Love finds a way. The teenage girls interviewed for this story are sneaky and clever, as teenage girls are. Some dress up as men and visit men-only establishments. And while unmarried men and women may not speak to each other because Islam forbids a stranger to hear your voice, this is the era of Facebook and cell phones. Instant messaging and text messaging bring some young people together. Not everyone is comfortable with it, however. Sara al-Tukhaifi, 18, says: "One test is that if you're ashamed to tell your family something, then you know for sure it's wrong. For a while I had Facebook friends who were boys — I didn't e-mail with them or anything, but they asked me to "friend" them and so I did. But then I thought about my family and I took them off the list."

While there are penalties for being caught with an unrelated member of the opposite sex (arrest, flogging) — the worst is the dishonor that would be invoked. Explains Enad al-Mutairi, a 20-year-old police officer: "One of the most important Arab traditions is honor. If my sister goes in the street and someone assaults her, she won't be able to protect herself.

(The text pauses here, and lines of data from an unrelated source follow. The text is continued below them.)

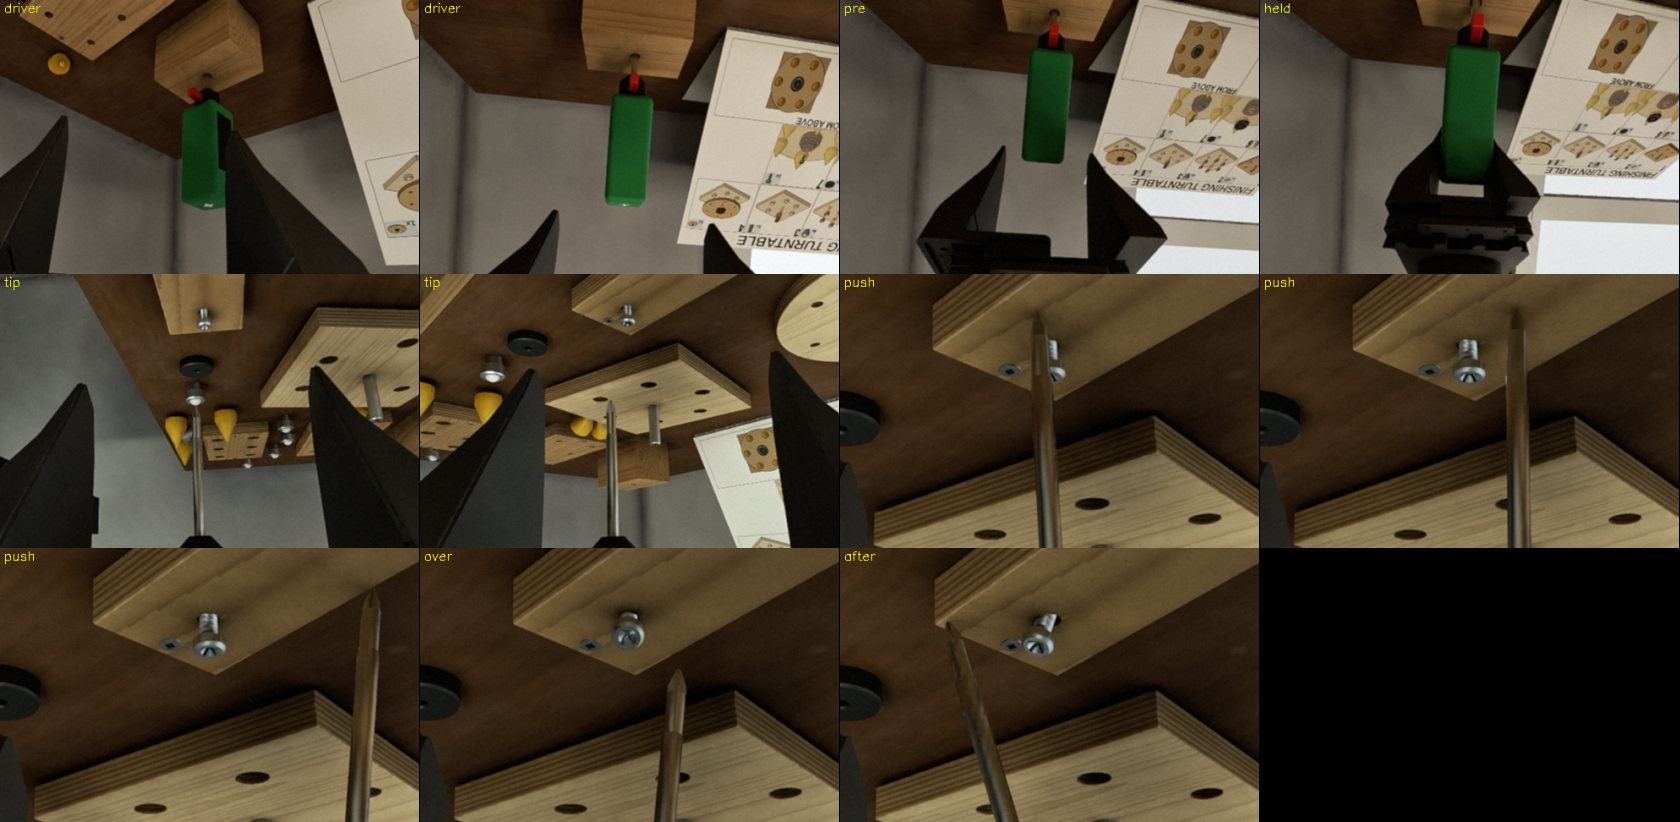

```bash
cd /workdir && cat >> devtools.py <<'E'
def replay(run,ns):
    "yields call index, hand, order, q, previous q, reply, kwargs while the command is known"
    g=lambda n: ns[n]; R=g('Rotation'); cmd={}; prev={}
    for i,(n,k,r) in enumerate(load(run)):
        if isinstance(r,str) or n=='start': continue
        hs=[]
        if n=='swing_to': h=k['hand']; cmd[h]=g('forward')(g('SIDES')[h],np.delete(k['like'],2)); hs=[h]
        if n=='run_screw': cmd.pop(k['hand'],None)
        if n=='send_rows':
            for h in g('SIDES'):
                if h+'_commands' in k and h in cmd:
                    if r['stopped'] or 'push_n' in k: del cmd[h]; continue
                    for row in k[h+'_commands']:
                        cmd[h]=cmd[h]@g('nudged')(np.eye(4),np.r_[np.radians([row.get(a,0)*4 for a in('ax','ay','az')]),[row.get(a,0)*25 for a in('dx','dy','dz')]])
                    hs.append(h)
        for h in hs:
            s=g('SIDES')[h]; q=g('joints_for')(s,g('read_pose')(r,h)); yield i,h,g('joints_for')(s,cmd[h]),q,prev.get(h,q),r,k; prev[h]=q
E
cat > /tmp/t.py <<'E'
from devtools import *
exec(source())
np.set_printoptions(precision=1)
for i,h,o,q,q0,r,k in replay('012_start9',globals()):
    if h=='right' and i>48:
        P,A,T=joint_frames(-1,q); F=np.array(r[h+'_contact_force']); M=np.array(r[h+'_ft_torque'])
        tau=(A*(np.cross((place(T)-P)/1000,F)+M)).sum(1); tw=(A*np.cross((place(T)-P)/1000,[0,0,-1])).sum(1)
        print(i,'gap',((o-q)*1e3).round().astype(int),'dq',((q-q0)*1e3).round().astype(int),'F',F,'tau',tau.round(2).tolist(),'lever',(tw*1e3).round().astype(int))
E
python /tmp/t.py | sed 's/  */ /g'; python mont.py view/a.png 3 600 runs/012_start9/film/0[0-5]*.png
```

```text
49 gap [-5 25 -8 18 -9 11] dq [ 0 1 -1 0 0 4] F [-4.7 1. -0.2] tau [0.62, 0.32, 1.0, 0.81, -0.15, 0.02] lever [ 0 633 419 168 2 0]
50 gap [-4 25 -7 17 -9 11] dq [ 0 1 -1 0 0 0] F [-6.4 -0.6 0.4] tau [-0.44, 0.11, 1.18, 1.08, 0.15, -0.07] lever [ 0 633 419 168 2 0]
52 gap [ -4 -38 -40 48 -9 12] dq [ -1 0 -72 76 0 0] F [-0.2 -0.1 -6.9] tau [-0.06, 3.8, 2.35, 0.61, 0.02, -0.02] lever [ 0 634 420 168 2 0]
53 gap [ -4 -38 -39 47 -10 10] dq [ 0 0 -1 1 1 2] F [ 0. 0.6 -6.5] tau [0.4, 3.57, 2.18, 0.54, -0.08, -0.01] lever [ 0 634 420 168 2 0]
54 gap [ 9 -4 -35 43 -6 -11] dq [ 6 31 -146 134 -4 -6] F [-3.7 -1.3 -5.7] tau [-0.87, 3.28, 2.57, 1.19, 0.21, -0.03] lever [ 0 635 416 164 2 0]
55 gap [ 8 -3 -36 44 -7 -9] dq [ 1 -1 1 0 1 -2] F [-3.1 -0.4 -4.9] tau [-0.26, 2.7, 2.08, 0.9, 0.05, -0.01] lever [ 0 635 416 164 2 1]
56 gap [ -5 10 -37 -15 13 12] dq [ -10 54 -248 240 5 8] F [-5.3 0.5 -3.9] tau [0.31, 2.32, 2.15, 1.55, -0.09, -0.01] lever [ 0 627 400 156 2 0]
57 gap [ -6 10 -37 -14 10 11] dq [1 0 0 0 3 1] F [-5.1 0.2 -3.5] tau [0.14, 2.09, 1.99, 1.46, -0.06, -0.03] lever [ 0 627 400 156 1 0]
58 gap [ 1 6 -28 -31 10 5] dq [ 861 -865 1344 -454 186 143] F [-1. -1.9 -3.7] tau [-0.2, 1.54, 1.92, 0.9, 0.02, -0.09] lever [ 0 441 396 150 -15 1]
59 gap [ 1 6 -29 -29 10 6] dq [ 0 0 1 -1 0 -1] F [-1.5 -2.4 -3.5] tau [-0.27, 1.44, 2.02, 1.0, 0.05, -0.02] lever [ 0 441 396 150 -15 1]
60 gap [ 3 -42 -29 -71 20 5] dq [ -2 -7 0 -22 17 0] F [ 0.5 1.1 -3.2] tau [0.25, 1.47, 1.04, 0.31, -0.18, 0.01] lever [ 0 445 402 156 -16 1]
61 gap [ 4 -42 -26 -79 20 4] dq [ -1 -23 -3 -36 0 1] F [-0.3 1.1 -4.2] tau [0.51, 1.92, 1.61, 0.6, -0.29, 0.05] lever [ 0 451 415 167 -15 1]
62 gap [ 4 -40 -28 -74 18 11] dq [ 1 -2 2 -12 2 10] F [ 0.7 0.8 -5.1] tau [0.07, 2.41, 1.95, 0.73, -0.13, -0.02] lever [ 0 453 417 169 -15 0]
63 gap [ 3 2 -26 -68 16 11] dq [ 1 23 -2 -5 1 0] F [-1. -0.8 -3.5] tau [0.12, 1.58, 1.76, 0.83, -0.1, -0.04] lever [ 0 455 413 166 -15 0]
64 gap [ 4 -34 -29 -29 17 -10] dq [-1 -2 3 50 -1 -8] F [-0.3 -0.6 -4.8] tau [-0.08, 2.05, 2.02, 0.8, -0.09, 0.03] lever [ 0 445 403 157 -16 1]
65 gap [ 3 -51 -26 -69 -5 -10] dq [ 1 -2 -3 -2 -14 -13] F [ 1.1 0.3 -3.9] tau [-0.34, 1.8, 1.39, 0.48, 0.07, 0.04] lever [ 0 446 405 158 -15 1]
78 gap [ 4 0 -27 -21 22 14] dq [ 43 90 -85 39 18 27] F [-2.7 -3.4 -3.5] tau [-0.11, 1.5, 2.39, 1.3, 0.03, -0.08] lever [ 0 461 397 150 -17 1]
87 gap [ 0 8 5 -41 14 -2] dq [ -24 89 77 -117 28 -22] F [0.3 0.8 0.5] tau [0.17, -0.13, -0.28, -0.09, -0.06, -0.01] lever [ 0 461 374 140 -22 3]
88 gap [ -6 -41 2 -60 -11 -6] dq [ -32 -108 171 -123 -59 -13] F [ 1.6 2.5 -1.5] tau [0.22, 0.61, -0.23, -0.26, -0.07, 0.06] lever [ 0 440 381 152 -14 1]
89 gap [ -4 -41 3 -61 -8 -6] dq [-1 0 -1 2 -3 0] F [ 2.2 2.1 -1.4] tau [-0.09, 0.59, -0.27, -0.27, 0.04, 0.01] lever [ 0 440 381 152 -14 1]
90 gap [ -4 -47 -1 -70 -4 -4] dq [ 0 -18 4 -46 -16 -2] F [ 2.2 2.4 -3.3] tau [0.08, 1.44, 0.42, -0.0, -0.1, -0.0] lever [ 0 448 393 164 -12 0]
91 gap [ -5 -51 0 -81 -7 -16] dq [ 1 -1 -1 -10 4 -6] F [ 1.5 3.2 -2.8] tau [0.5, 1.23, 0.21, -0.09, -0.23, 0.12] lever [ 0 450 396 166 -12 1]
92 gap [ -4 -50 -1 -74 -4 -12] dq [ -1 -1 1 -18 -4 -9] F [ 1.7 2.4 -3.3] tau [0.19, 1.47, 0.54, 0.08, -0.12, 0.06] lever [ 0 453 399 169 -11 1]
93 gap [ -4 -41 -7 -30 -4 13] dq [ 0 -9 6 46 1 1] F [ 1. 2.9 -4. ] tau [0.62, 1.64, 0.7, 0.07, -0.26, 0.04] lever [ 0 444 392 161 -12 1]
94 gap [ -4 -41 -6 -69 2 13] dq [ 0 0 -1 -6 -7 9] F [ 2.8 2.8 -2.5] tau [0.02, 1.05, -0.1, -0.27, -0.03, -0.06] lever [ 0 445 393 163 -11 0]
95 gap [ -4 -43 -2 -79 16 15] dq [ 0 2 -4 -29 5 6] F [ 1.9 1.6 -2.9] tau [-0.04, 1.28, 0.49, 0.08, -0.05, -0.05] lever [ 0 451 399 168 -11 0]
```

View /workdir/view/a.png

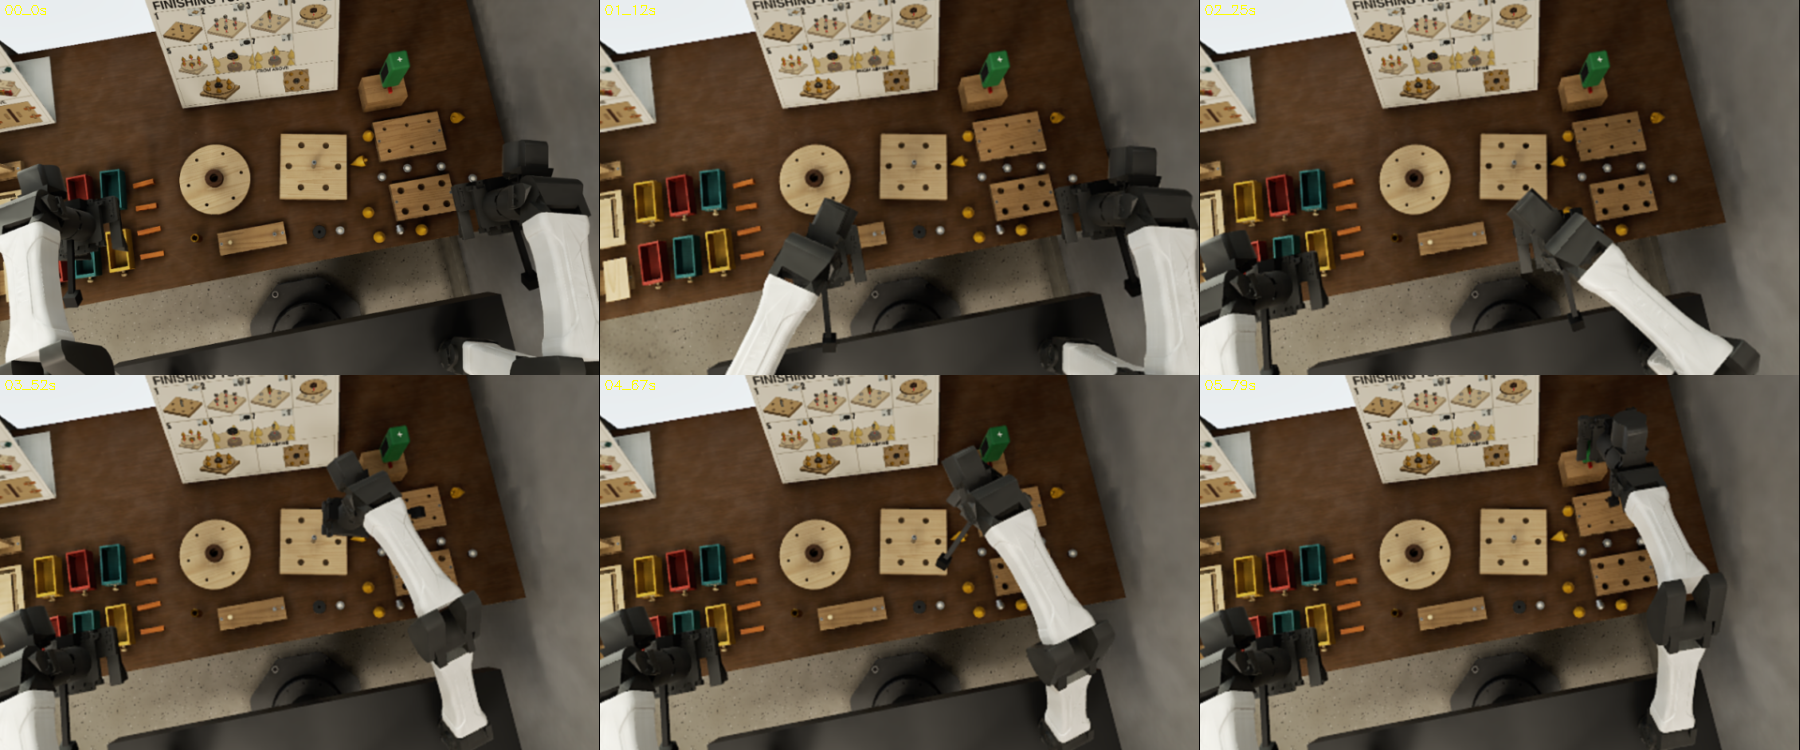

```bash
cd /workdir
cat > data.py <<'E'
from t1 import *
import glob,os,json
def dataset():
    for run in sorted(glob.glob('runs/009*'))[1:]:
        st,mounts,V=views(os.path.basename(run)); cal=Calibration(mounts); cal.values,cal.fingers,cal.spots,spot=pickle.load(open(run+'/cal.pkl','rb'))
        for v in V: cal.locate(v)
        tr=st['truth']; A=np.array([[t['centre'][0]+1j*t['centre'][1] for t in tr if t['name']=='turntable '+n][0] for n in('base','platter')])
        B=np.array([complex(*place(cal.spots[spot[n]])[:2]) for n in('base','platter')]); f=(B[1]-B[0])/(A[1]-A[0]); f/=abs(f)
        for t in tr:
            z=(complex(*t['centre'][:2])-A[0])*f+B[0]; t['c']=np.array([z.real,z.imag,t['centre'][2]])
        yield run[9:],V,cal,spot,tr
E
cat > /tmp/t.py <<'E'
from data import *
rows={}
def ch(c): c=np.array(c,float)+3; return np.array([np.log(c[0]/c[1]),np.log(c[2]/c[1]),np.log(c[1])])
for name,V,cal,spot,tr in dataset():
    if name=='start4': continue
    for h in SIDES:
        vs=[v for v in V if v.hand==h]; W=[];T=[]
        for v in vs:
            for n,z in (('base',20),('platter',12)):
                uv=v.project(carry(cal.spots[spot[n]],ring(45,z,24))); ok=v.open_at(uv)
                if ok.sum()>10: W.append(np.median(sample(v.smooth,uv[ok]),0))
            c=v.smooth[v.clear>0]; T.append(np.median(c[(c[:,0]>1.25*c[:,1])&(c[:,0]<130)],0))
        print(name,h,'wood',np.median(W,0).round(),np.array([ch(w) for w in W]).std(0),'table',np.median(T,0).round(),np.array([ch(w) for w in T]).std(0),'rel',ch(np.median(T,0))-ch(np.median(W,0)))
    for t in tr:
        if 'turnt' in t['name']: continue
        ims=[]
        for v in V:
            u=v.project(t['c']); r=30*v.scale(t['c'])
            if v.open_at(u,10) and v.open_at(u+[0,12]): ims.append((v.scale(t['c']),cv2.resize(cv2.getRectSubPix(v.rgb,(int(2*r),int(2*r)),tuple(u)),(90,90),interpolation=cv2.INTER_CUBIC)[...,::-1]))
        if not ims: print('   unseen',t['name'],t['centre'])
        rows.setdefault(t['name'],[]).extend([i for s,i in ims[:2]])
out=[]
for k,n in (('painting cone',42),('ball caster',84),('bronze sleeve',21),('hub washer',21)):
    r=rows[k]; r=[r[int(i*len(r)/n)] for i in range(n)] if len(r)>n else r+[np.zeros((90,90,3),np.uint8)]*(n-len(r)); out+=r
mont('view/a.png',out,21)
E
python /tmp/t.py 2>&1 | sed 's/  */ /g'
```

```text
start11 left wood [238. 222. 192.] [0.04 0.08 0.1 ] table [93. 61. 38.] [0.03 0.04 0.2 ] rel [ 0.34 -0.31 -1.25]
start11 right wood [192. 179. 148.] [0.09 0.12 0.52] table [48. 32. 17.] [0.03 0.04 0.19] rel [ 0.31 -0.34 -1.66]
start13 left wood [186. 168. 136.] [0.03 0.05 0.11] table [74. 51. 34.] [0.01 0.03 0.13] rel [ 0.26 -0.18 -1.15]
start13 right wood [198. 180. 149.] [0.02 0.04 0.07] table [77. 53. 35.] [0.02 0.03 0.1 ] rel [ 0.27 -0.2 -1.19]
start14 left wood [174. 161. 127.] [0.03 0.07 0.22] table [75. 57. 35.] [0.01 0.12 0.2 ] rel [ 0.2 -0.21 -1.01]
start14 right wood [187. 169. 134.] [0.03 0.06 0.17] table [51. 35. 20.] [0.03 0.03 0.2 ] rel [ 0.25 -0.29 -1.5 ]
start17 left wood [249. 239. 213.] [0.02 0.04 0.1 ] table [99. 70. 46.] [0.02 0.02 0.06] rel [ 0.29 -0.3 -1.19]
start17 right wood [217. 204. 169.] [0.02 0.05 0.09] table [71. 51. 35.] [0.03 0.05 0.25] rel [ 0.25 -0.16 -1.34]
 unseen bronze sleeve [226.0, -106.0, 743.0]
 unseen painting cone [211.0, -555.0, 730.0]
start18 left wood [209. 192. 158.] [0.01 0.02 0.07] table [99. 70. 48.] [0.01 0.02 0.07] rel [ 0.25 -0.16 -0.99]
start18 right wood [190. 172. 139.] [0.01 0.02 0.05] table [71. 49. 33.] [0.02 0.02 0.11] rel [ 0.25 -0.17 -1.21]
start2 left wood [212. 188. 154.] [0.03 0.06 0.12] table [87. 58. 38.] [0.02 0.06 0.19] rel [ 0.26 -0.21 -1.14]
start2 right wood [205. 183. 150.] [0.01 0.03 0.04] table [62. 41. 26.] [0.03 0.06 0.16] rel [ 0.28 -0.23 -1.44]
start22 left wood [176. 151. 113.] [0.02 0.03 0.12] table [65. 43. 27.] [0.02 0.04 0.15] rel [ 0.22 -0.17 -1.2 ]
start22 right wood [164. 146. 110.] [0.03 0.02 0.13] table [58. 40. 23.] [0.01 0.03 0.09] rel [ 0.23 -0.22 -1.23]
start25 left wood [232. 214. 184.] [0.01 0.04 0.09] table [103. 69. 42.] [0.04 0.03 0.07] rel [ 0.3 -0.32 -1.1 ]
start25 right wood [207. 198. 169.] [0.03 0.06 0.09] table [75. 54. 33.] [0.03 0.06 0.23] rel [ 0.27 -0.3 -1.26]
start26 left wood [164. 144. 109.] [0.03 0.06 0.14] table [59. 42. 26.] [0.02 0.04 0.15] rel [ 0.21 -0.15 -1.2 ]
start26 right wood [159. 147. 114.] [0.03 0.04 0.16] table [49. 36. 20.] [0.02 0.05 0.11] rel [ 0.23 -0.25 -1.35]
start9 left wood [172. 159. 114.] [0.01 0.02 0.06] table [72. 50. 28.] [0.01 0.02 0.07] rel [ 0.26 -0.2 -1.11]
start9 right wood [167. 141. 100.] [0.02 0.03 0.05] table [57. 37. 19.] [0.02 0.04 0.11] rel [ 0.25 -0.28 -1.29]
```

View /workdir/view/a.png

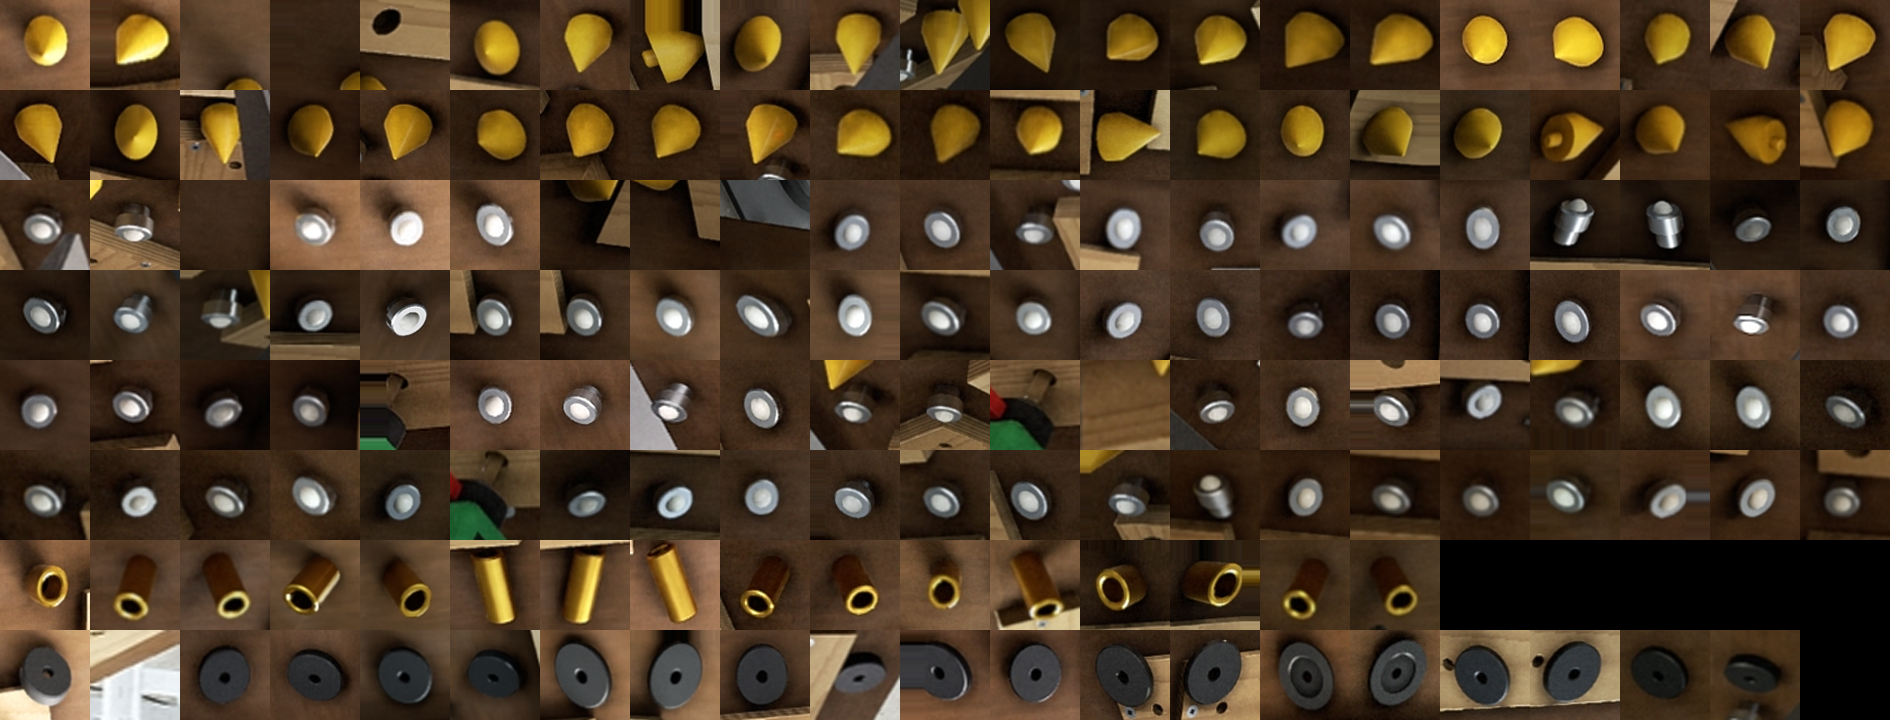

The nature of men is that men are more rational. Women are not rational. With one or two or three words, a man can get what he wants from a woman. If I call someone and a girl answers, I have to apologize. It's a huge deal. It is a violation of the house." Enad's cousin, Nader al-Mutairi calls himself "a romantic person." He feels that the way things are set up in Saudi Arabia, "there is no romance." Yet his ring tone is a love song; he is engaged to Enad's sister and they text message each other. When she calls, or writes a message, his phone flashes "My Love" over two interlocked red hearts.

Meanwhile, the Times also interviews a 17-year-old girl named Shaden (seen veiled in the photo above). Her favorite DVD is Pride and Prejudice with Keira Knightley as Elizabeth Bennet. "It's a bit like our society, I think," She says. "It's dignified, and a bit strict... When Darcy comes to Elizabeth and says 'I love you' — that's exactly the kind of love I want."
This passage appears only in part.